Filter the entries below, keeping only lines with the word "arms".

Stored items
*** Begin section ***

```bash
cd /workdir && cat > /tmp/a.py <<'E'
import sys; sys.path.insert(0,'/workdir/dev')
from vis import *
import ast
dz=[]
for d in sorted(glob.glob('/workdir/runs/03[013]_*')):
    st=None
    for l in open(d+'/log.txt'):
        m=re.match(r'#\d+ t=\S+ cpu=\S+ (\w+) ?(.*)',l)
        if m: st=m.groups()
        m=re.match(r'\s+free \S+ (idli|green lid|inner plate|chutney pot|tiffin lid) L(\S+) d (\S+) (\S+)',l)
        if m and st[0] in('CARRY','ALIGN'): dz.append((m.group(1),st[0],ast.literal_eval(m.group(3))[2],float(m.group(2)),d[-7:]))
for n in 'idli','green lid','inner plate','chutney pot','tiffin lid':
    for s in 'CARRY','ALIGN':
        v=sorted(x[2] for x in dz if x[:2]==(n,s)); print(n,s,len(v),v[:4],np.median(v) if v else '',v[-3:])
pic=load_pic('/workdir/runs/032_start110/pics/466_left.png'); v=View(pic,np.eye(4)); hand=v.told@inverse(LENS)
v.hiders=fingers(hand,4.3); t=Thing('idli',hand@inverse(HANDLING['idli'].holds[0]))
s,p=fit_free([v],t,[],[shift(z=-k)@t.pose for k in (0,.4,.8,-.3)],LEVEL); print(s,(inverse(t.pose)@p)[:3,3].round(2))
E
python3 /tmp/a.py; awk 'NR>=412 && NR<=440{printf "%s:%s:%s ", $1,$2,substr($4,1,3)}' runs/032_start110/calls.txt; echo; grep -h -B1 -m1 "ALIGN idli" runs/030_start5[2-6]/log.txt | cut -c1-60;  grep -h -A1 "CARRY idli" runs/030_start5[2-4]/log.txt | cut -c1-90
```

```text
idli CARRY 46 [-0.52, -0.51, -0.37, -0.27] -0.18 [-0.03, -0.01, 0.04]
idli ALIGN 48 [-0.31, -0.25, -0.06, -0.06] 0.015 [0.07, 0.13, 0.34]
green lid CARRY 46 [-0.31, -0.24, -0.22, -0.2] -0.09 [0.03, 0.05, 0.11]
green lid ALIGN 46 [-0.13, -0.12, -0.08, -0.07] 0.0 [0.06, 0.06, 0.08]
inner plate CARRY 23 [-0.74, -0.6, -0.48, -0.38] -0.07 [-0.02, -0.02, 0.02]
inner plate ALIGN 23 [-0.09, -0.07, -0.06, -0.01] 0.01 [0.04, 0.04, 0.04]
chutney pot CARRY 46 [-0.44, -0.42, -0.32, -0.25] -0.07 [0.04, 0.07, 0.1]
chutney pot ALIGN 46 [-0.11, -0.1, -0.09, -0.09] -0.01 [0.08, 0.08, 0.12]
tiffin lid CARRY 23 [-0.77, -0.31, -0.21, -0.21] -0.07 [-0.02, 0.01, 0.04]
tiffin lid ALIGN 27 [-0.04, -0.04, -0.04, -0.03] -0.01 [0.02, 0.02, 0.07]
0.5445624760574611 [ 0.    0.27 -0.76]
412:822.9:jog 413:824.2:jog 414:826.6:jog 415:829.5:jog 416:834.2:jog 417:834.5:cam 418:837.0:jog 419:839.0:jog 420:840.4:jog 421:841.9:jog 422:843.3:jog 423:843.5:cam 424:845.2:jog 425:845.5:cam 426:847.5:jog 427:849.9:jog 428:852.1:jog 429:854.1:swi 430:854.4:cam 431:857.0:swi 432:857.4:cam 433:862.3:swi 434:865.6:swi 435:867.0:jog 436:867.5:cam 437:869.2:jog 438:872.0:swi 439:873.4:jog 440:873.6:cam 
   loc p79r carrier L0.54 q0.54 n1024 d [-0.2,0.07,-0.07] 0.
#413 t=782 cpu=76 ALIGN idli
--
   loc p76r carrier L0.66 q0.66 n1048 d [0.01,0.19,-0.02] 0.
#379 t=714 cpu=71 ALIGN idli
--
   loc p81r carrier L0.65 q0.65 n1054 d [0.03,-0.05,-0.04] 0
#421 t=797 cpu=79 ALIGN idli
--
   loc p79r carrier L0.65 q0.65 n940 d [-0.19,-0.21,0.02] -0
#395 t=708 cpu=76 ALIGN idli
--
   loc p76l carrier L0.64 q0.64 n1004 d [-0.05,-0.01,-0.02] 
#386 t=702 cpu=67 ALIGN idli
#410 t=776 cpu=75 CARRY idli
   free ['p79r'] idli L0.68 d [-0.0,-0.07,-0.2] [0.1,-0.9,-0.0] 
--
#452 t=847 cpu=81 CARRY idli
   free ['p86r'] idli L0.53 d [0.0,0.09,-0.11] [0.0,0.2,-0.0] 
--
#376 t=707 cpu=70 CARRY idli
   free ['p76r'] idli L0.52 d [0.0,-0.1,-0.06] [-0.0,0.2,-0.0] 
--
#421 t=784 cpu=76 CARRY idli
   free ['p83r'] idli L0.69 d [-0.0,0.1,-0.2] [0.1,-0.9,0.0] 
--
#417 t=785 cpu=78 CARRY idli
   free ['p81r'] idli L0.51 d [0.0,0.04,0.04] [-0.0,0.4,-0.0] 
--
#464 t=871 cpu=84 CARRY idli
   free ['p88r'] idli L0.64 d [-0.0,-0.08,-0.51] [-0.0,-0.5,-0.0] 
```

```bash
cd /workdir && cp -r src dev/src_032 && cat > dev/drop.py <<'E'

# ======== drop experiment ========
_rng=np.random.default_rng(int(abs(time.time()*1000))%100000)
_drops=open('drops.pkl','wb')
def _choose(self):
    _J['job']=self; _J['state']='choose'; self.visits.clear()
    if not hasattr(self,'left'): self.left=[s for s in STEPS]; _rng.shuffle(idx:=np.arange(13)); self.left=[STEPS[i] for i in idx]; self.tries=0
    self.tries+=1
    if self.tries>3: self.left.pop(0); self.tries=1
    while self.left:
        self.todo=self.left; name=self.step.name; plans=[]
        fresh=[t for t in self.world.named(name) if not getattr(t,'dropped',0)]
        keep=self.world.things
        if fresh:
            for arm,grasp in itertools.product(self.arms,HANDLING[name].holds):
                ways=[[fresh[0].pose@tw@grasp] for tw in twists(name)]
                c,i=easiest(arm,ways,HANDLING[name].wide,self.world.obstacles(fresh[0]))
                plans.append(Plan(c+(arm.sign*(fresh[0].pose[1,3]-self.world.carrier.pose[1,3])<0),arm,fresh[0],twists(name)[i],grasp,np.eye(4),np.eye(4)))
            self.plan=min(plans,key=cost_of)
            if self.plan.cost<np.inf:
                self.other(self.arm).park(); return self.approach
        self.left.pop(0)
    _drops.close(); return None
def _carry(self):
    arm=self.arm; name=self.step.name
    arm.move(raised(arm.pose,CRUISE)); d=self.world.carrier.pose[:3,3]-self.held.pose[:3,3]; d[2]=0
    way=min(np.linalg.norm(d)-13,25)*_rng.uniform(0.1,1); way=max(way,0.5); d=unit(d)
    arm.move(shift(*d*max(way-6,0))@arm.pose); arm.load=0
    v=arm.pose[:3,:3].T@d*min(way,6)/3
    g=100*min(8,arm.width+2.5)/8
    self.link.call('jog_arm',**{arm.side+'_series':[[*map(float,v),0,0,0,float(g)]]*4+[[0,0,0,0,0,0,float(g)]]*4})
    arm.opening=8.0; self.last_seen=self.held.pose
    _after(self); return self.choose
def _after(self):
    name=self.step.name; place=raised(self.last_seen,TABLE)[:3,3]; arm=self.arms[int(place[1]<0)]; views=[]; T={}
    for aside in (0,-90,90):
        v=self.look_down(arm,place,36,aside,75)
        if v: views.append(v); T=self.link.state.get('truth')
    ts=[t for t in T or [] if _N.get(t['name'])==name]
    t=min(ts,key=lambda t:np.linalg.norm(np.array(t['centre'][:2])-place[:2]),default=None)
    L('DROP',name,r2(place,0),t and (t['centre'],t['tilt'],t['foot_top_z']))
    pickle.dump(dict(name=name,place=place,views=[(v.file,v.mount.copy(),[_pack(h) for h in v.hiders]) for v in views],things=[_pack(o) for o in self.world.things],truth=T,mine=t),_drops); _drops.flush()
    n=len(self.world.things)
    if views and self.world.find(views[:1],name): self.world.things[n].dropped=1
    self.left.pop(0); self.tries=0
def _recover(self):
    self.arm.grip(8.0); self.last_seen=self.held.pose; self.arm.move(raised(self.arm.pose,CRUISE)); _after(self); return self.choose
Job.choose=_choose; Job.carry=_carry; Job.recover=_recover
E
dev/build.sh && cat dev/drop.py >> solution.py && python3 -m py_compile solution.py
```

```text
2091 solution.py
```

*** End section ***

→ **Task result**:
            for arm,grasp in itertools.product(self.arms,HANDLING[name].holds):
    name=self.step.name; place=raised(self.last_seen,TABLE)[:3,3]; arm=self.arms[int(place[1]<0)]; views=[]; T={}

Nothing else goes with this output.